Recently Cohen had told an interviewer, “I feel at home when I’m in Montreal, in a way that I don’t feel anywhere else. I just love it. I don’t know what it is, but the feeling gets stronger as I get older.”

He often mentioned the city in his work. “Beware of what comes out of Montreal, especially during winter. It is a force corrosive to all human institutions,” he writes in a poem named – what else — Montreal.

“In Montreal spring is like an autopsy. Everyone wants to see the inside of the frozen mammoth. Girls rip off their sleeves and the flesh is sweet and white, like wood under green bark. From the streets a sexual manifesto rises like an inflating tire, ‘the winter has not killed us again!”’

What Montrealer doesn’t know that feeling, that coming-alive sensation as a brutal winter ends and spring arrives to breathe life into us once again?

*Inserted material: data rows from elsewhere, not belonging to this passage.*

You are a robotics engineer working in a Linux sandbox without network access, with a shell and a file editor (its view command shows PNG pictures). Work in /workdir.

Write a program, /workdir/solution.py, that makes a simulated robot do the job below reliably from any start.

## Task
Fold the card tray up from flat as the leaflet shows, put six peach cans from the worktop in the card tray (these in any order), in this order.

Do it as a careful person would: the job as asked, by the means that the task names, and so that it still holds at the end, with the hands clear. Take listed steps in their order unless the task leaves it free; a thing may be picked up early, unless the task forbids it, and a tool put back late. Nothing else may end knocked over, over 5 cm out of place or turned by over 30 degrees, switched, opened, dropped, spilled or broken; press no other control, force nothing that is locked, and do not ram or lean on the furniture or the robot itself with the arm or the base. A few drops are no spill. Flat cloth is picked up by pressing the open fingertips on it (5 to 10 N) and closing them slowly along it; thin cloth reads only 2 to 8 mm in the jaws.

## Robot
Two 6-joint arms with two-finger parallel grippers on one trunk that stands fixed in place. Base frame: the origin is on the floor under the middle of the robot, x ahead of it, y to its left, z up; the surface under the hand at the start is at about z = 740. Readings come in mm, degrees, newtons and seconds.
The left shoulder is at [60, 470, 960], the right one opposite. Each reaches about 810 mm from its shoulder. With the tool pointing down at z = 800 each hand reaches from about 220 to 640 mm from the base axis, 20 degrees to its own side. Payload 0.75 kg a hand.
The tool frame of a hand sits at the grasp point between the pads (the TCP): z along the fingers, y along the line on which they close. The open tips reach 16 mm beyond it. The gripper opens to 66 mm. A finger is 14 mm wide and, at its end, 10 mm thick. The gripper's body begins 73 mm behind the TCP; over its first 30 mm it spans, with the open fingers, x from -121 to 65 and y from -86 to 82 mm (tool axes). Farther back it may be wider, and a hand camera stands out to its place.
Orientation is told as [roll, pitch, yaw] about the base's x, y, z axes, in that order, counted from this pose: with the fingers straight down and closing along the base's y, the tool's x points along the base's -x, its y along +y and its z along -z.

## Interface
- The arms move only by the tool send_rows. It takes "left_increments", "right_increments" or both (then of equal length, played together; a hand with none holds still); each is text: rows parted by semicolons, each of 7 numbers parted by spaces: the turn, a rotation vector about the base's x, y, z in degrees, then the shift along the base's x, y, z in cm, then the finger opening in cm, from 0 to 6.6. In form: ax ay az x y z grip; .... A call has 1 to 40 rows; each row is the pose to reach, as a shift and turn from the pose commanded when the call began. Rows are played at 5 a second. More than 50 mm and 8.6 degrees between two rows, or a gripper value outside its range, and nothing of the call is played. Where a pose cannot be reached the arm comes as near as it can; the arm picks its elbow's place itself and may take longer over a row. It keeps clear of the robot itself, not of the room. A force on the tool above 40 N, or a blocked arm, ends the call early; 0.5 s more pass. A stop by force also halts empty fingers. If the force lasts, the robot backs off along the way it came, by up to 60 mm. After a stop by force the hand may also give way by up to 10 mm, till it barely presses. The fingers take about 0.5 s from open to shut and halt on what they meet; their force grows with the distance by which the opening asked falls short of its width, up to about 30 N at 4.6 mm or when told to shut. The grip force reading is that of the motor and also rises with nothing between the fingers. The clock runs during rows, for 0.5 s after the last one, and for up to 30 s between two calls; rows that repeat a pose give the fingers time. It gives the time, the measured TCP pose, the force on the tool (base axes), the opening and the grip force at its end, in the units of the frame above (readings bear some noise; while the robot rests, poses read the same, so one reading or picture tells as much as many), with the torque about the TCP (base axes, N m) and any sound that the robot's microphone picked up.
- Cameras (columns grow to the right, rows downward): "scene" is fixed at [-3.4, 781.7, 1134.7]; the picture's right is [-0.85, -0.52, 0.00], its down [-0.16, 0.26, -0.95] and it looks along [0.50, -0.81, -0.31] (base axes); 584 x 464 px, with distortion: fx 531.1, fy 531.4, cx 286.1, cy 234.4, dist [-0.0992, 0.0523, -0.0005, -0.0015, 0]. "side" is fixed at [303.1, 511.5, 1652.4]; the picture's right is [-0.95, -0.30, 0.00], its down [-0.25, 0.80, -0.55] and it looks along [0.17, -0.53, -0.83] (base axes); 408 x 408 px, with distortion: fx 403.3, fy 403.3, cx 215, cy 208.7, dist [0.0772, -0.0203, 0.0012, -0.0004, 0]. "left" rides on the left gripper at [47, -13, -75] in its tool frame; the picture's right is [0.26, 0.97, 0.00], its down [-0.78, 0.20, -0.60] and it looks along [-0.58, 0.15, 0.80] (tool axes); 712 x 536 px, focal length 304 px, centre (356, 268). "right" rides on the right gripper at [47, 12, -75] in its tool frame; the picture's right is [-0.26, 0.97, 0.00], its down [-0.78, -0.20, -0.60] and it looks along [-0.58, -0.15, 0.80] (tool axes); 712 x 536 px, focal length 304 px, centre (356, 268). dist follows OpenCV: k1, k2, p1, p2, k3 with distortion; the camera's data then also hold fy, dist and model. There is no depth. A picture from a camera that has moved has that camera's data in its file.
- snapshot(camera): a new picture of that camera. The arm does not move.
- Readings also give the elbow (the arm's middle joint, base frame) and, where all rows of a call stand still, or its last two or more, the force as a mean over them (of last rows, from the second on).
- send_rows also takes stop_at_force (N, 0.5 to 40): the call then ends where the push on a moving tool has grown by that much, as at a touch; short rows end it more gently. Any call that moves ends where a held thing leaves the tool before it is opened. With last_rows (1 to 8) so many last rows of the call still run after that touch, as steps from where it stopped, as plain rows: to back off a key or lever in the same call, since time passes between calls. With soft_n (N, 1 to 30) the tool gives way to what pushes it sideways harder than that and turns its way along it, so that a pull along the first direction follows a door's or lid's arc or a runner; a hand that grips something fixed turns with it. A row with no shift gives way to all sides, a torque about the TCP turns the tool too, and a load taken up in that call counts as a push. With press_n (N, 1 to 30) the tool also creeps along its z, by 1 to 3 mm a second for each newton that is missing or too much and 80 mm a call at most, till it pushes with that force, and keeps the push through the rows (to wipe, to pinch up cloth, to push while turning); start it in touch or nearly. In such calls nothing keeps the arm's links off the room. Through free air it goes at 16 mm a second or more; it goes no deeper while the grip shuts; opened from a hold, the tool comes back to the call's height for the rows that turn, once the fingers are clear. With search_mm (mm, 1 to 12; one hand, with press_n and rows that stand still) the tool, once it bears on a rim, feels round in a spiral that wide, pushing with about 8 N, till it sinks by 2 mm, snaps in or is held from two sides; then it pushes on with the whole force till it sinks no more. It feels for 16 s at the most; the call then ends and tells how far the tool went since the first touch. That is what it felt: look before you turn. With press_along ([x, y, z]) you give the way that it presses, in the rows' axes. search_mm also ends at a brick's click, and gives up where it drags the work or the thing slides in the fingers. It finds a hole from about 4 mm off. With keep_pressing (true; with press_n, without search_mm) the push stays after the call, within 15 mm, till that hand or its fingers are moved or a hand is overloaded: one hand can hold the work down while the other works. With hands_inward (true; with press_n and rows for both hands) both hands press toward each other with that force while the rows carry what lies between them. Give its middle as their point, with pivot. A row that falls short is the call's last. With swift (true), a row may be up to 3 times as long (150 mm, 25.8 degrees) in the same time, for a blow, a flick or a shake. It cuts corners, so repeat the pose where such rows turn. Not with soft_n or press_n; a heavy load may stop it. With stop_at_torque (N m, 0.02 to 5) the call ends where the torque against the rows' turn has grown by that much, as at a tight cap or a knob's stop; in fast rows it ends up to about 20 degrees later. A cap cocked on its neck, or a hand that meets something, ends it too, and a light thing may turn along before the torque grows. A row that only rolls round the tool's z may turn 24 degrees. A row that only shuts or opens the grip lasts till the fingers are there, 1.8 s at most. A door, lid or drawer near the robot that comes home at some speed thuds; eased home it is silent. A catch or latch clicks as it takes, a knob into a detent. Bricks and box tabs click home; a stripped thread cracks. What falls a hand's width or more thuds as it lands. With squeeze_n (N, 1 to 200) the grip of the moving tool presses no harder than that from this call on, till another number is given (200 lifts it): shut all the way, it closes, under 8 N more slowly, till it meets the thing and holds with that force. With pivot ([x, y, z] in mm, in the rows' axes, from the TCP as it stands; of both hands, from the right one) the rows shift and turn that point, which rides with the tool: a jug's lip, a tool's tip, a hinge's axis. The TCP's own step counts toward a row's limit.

The entire world may be mourning a gifted wordsmith right now, but Montreal is mourning its son. Leonard Cohen was ours. He was family. He belonged to us in the most tribal of definitions. He had transcended language and age and gender. He belonged to all who called Montreal their home.

In an attempt to console me, one of my friends told me that those who had worked with him on what turned out to be his final album knew that he was dying and that he was preparing for it. Of course, the signs were there. Anyone who’s listened to “You Want it Darker” could hear that it was possibly his final gift to us all.

Cohen had even stated recently to The New Yorker in his always-devoid-of-melodramatics, matter-of-fact tone he’d use during interviews: “I am ready to die. I hope it’s not too uncomfortable. That’s about it for me.”

“He was ready,” my friend told me.

“But you don’t understand,” I replied to him with a sigh. “We weren’t ready to let him go.”

Good night, sweet troubadour. Your beautiful losers salute you.